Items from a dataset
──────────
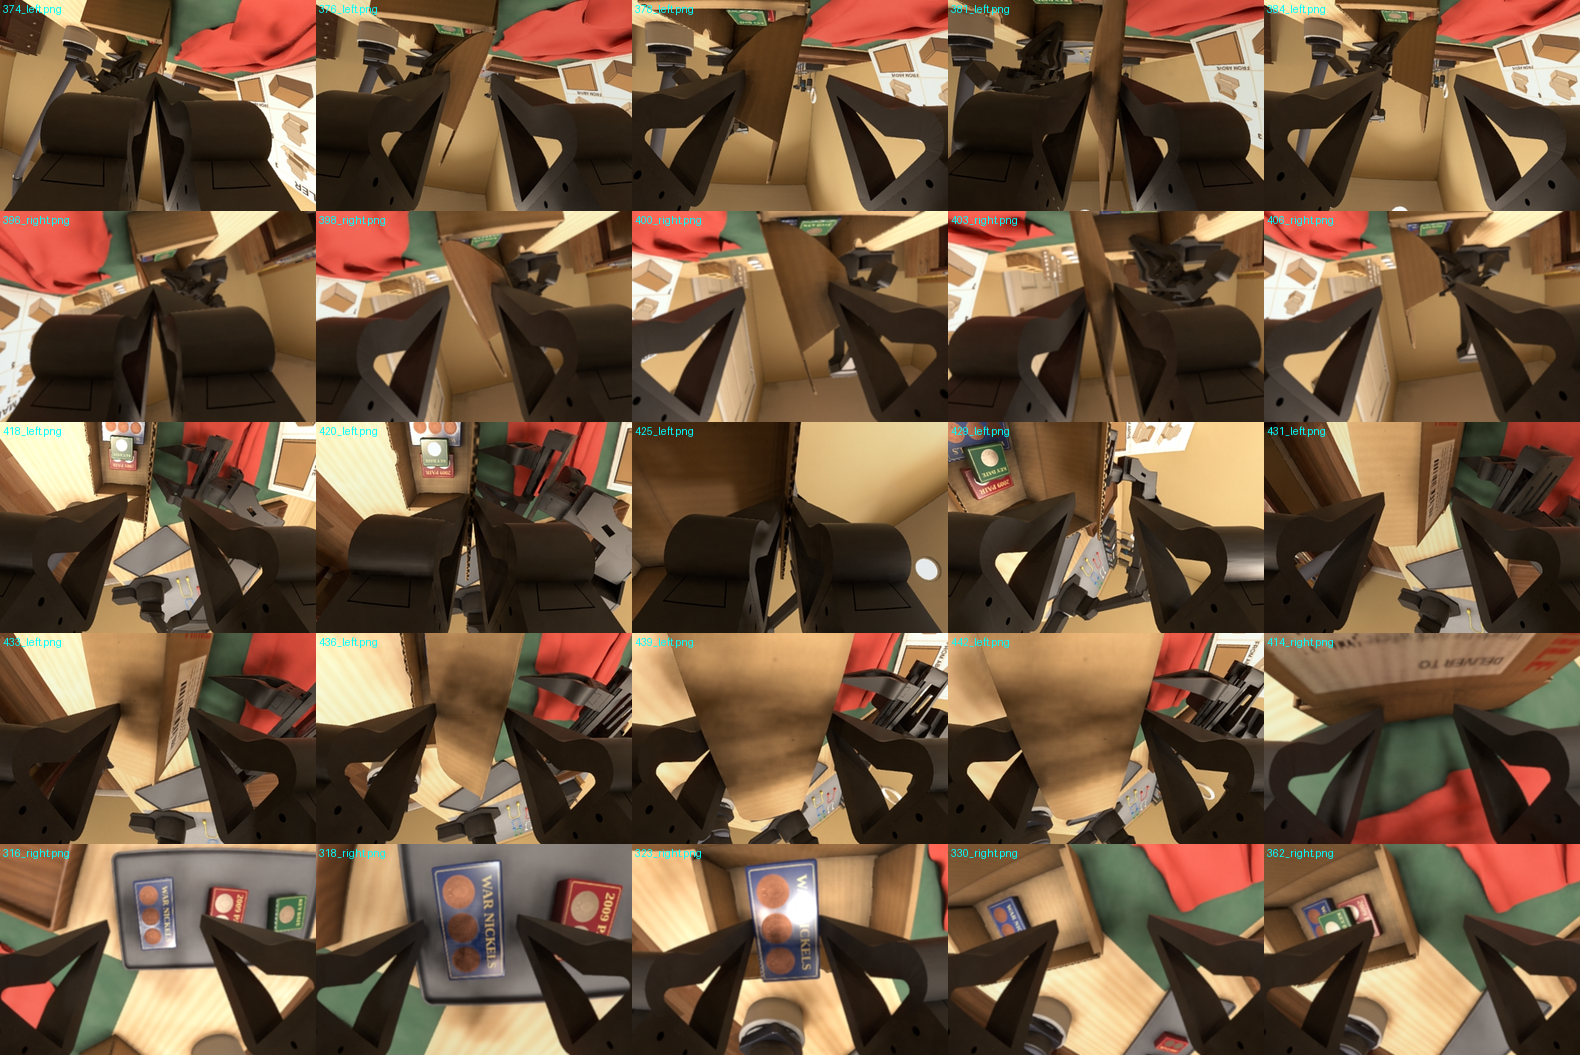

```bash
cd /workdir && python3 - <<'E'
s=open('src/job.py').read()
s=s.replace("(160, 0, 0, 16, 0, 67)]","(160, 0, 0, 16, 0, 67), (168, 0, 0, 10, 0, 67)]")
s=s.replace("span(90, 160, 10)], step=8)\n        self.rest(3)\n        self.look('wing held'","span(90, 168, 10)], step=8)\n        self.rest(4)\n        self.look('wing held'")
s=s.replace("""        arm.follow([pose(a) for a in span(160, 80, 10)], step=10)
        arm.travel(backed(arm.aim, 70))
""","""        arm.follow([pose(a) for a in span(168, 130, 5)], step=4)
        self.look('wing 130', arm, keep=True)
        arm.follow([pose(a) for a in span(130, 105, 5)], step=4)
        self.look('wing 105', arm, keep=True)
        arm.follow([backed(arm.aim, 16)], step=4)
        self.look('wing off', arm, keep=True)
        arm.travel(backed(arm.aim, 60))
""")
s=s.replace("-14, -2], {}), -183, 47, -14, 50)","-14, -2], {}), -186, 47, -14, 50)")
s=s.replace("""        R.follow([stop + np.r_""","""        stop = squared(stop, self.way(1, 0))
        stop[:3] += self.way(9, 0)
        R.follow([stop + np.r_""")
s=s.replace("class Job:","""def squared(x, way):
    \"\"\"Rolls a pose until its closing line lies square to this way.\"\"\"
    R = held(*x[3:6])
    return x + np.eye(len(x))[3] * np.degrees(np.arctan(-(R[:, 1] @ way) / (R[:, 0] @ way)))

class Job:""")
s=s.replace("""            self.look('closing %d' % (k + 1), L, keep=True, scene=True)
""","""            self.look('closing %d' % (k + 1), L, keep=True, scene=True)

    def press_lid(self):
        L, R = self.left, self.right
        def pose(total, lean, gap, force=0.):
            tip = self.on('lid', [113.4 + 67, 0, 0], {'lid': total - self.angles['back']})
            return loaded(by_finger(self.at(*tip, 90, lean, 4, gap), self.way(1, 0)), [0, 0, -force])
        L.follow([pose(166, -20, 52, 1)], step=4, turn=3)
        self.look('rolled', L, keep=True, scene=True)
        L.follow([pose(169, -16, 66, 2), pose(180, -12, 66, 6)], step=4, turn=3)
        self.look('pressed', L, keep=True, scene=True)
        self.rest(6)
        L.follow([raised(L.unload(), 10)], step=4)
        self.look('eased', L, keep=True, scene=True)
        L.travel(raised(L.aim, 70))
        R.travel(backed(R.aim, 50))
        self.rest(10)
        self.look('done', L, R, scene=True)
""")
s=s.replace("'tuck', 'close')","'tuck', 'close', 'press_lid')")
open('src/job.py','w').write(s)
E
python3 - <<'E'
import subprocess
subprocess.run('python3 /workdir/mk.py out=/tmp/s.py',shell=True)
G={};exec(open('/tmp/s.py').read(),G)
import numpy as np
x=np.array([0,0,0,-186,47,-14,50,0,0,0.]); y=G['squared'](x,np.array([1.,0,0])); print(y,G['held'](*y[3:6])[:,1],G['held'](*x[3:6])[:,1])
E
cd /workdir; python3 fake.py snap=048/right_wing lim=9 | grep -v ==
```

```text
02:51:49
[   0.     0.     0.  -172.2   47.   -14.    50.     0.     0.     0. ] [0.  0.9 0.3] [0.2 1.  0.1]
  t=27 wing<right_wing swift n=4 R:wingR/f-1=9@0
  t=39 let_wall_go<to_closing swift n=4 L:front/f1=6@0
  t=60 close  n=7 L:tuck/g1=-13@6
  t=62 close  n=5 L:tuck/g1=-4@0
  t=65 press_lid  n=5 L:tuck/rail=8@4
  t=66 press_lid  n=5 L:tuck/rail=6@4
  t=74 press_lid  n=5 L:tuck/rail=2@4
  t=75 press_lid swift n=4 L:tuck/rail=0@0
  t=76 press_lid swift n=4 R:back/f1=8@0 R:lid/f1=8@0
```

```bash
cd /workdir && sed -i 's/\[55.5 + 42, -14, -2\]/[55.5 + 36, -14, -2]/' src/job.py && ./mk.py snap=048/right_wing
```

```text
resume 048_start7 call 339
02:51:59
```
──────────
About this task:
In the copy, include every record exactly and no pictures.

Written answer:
```bash
cd /workdir && python3 - <<'E'
s=open('src/job.py').read()
s=s.replace("(160, 0, 0, 16, 0, 67)]","(160, 0, 0, 16, 0, 67), (168, 0, 0, 10, 0, 67)]")
s=s.replace("span(90, 160, 10)], step=8)\n        self.rest(3)\n        self.look('wing held'","span(90, 168, 10)], step=8)\n        self.rest(4)\n        self.look('wing held'")
s=s.replace("""        arm.follow([pose(a) for a in span(160, 80, 10)], step=10)
        arm.travel(backed(arm.aim, 70))
""","""        arm.follow([pose(a) for a in span(168, 130, 5)], step=4)
        self.look('wing 130', arm, keep=True)
        arm.follow([pose(a) for a in span(130, 105, 5)], step=4)
        self.look('wing 105', arm, keep=True)
        arm.follow([backed(arm.aim, 16)], step=4)
        self.look('wing off', arm, keep=True)
        arm.travel(backed(arm.aim, 60))
""")
s=s.replace("-14, -2], {}), -183, 47, -14, 50)","-14, -2], {}), -186, 47, -14, 50)")
s=s.replace("""        R.follow([stop + np.r_""","""        stop = squared(stop, self.way(1, 0))
        stop[:3] += self.way(9, 0)
        R.follow([stop + np.r_""")
s=s.replace("class Job:","""def squared(x, way):
    \"\"\"Rolls a pose until its closing line lies square to this way.\"\"\"
    R = held(*x[3:6])
    return x + np.eye(len(x))[3] * np.degrees(np.arctan(-(R[:, 1] @ way) / (R[:, 0] @ way)))

class Job:""")
s=s.replace("""            self.look('closing %d' % (k + 1), L, keep=True, scene=True)
""","""            self.look('closing %d' % (k + 1), L, keep=True, scene=True)

    def press_lid(self):
        L, R = self.left, self.right
        def pose(total, lean, gap, force=0.):
            tip = self.on('lid', [113.4 + 67, 0, 0], {'lid': total - self.angles['back']})
            return loaded(by_finger(self.at(*tip, 90, lean, 4, gap), self.way(1, 0)), [0, 0, -force])
        L.follow([pose(166, -20, 52, 1)], step=4, turn=3)
        self.look('rolled', L, keep=True, scene=True)
        L.follow([pose(169, -16, 66, 2), pose(180, -12, 66, 6)], step=4, turn=3)
        self.look('pressed', L, keep=True, scene=True)
        self.rest(6)
        L.follow([raised(L.unload(), 10)], step=4)
        self.look('eased', L, keep=True, scene=True)
        L.travel(raised(L.aim, 70))
        R.travel(backed(R.aim, 50))
        self.rest(10)
        self.look('done', L, R, scene=True)
""")
s=s.replace("'tuck', 'close')","'tuck', 'close', 'press_lid')")
open('src/job.py','w').write(s)
E
python3 - <<'E'
import subprocess
subprocess.run('python3 /workdir/mk.py out=/tmp/s.py',shell=True)
G={};exec(open('/tmp/s.py').read(),G)
import numpy as np
x=np.array([0,0,0,-186,47,-14,50,0,0,0.]); y=G['squared'](x,np.array([1.,0,0])); print(y,G['held'](*y[3:6])[:,1],G['held'](*x[3:6])[:,1])
E
cd /workdir; python3 fake.py snap=048/right_wing lim=9 | grep -v ==
```

```text
02:51:49
[   0.     0.     0.  -172.2   47.   -14.    50.     0.     0.     0. ] [0.  0.9 0.3] [0.2 1.  0.1]
  t=27 wing<right_wing swift n=4 R:wingR/f-1=9@0
  t=39 let_wall_go<to_closing swift n=4 L:front/f1=6@0
  t=60 close  n=7 L:tuck/g1=-13@6
  t=62 close  n=5 L:tuck/g1=-4@0
  t=65 press_lid  n=5 L:tuck/rail=8@4
  t=66 press_lid  n=5 L:tuck/rail=6@4
  t=74 press_lid  n=5 L:tuck/rail=2@4
  t=75 press_lid swift n=4 L:tuck/rail=0@0
  t=76 press_lid swift n=4 R:back/f1=8@0 R:lid/f1=8@0
```

```bash
cd /workdir && sed -i 's/\[55.5 + 42, -14, -2\]/[55.5 + 36, -14, -2]/' src/job.py && ./mk.py snap=048/right_wing
```

```text
resume 048_start7 call 339
02:51:59
```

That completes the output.